The Victims of the Curse
The bit about victims of the curse including the werewolves themselves – this is the emotional core that makes the whole thing work. Larry, the werewolf who killed Jack and cursed David, appears in the radio adaptation as another tormented soul in limbo. Jack's reaction to meeting him is telling: he calls Larry a "son of a bitch" for killing him, even whilst Larry insists he was a victim of the curse himself.
This is genuinely tragic. David didn't ask for this. He's a victim of circumstance, attacked whilst doing nothing wrong. And the curse transforms him into a monster against his will, making him into the very thing that victimised him. Larry was in the same position before him. George was the one before that. It's an unbroken chain of victims creating more victims, stretching back centuries.
But – and this is crucial – this tragedy is compounded by the systemic failures around them. If there were proper support systems in place, if there were medical professionals who took the condition seriously, if there were facilities designed to contain and protect cursed individuals... they'd still be victims of the curse, but they wouldn't also be victims of medical negligence.
The curse makes them dangerous. The medical negligence makes them deadly.
The radio adaptation's opening scene actually drives this home beautifully. It shows Larry (before he became Larry-the-undead-victim-in-limbo) as "a crazed man, presumably locked up in a mental facility," who breaks out during his transformation. So there was some attempt at containment, however inadequate. Which just makes the complete absence of any similar measures for David even more inexcusable. The infrastructure for managing this existed at some point. They just... stopped bothering.

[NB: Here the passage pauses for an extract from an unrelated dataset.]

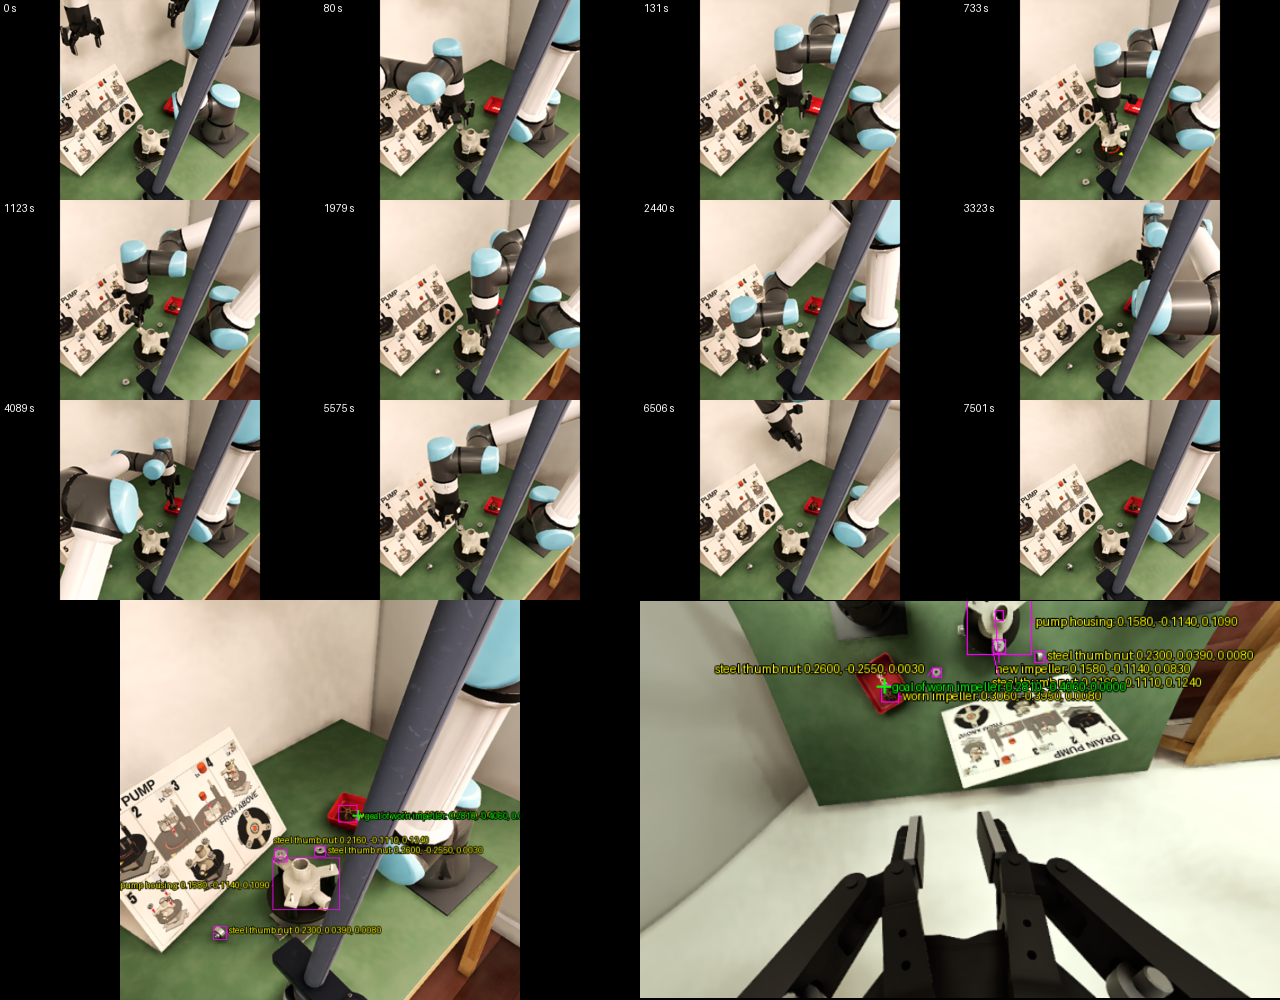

Living With Contradictions
So where does this leave us? With a film that's simultaneously brilliant and infuriating, tragic and preventable, a masterpiece of horror that only works because everyone involved is catastrophically incompetent at their jobs.

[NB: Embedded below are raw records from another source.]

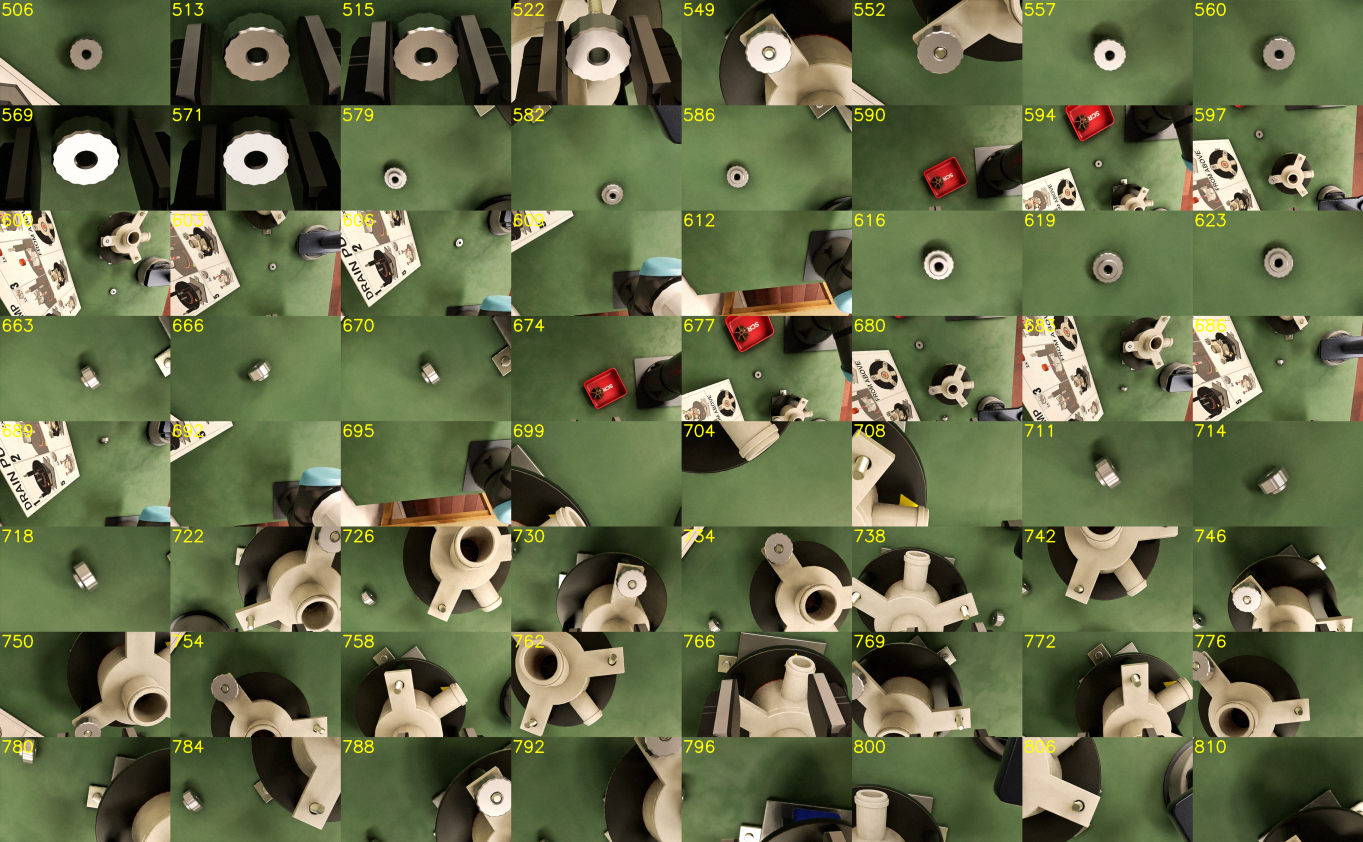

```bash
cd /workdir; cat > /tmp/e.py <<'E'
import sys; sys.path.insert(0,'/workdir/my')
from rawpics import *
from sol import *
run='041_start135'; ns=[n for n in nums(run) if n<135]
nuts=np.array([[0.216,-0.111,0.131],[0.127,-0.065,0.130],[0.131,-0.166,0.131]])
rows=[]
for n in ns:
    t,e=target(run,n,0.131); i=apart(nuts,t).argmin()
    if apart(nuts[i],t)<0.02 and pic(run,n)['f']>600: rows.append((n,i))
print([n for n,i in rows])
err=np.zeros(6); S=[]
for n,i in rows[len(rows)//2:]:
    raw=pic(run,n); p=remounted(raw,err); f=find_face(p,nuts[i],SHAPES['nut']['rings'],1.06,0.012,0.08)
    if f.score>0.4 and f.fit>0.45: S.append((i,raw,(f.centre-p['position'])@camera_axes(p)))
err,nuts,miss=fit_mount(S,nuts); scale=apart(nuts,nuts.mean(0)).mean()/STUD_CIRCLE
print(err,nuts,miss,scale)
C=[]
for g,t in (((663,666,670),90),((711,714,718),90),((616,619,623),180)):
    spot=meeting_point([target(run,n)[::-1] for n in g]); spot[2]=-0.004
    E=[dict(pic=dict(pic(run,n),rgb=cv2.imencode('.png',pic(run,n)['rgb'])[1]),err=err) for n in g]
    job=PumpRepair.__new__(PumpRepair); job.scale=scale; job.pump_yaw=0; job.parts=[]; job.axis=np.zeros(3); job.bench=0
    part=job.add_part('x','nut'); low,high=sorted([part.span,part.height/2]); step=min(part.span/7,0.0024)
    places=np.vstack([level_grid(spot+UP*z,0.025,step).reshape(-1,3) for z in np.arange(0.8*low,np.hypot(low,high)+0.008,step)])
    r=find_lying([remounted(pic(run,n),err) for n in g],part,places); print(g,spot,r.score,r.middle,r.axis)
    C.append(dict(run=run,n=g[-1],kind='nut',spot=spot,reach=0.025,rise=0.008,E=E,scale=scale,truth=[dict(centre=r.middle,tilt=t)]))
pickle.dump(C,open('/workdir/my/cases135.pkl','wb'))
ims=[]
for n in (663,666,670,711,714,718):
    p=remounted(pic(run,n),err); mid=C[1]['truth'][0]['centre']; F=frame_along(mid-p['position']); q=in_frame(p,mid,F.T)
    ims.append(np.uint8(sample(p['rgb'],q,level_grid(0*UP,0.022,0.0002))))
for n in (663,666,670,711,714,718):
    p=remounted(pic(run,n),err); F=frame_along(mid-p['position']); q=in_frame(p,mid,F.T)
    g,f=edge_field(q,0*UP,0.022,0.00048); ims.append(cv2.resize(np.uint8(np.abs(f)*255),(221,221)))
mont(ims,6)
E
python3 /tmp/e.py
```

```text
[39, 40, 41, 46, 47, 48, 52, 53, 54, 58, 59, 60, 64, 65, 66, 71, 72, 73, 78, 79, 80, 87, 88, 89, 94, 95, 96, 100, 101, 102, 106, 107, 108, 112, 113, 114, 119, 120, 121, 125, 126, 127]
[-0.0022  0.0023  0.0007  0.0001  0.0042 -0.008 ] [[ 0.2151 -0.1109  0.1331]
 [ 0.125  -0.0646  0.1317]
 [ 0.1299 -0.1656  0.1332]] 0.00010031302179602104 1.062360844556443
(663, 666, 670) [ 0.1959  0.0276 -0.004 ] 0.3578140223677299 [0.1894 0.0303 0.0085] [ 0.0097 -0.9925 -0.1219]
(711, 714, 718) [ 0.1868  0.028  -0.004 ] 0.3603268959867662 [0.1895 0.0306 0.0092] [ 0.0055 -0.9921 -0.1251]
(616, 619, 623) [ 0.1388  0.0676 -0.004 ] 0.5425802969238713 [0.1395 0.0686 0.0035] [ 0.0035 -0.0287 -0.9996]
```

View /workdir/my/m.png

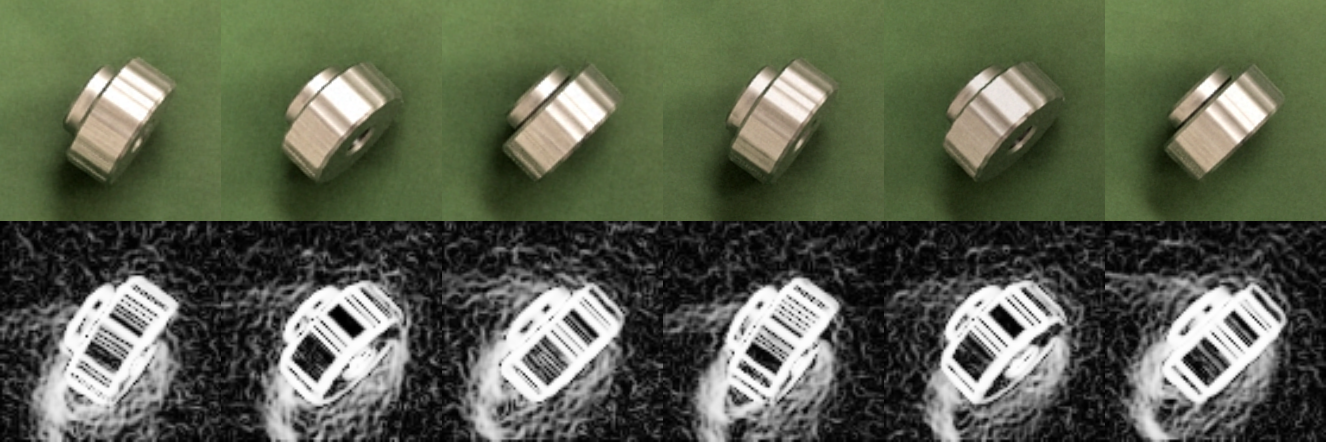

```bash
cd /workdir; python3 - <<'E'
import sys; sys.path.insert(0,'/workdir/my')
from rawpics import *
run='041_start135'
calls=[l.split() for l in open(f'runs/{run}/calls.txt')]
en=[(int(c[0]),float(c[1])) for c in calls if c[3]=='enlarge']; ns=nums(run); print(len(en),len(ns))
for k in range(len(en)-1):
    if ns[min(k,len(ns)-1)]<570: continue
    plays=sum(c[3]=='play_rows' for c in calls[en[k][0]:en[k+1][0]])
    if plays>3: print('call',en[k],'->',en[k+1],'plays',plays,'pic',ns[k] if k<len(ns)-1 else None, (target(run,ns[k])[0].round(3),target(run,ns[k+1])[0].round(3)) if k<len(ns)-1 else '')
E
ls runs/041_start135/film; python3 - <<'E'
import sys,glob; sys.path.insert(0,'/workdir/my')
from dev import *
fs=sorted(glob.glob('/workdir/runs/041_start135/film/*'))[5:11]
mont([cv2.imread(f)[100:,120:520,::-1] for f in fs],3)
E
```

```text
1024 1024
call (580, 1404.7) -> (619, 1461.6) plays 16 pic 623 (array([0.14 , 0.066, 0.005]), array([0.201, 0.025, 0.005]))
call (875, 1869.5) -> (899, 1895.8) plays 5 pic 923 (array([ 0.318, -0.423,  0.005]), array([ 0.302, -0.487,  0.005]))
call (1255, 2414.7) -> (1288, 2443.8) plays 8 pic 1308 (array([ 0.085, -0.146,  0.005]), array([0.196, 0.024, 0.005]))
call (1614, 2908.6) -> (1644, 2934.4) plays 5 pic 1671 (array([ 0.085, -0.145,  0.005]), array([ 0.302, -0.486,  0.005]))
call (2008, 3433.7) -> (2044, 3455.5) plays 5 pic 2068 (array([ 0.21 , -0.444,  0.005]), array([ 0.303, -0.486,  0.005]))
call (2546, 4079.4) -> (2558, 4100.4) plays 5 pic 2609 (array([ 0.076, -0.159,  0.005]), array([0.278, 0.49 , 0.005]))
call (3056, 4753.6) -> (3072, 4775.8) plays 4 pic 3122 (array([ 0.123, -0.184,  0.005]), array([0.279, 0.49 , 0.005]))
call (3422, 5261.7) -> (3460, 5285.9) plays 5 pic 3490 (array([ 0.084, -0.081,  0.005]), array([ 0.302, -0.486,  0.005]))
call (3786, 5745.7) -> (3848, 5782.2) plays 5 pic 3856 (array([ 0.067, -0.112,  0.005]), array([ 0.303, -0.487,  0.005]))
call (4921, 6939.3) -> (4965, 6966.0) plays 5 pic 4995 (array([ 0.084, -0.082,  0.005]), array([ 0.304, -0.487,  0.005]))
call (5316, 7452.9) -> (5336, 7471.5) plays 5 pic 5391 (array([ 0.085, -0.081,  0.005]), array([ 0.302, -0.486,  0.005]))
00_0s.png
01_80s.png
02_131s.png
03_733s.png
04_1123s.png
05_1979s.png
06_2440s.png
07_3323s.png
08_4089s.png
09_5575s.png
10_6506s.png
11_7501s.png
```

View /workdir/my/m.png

And I think that's fine, actually. You can love something whilst being critical of it. You can appreciate the artistry whilst acknowledging the logical holes. You can recognise that the horror requires the failures whilst also being frustrated by how unnecessary those failures are.
An American Werewolf in London is a film about systems failing people. Medical systems, social systems, community systems – they all fail David when he needs them most. And yes, this makes for excellent horror. But it also makes for a deeply frustrating watch when you think about it for more than five minutes.
Because at the end of the day, David Kessler didn't need to die in that alley. The people in the Underground didn't need to die. The carnage in Piccadilly Circus didn't need to happen. All of it – every single death – could have been prevented with basic, sensible precautions that no one bothered to implement.
The radio adaptation even adds a detail about animals sensing the supernatural – a child's dog that's "usually very friendly with strangers" snarls and barks at David, and later a cat hisses at him. These are warning signs that something is fundamentally wrong. Early warning systems that are completely ignored by every adult with the power to do something about it.
That's the real horror of An American Werewolf in London. Not the transformation. Not the curse. Not even the deaths themselves.
The real horror is how preventable it all was.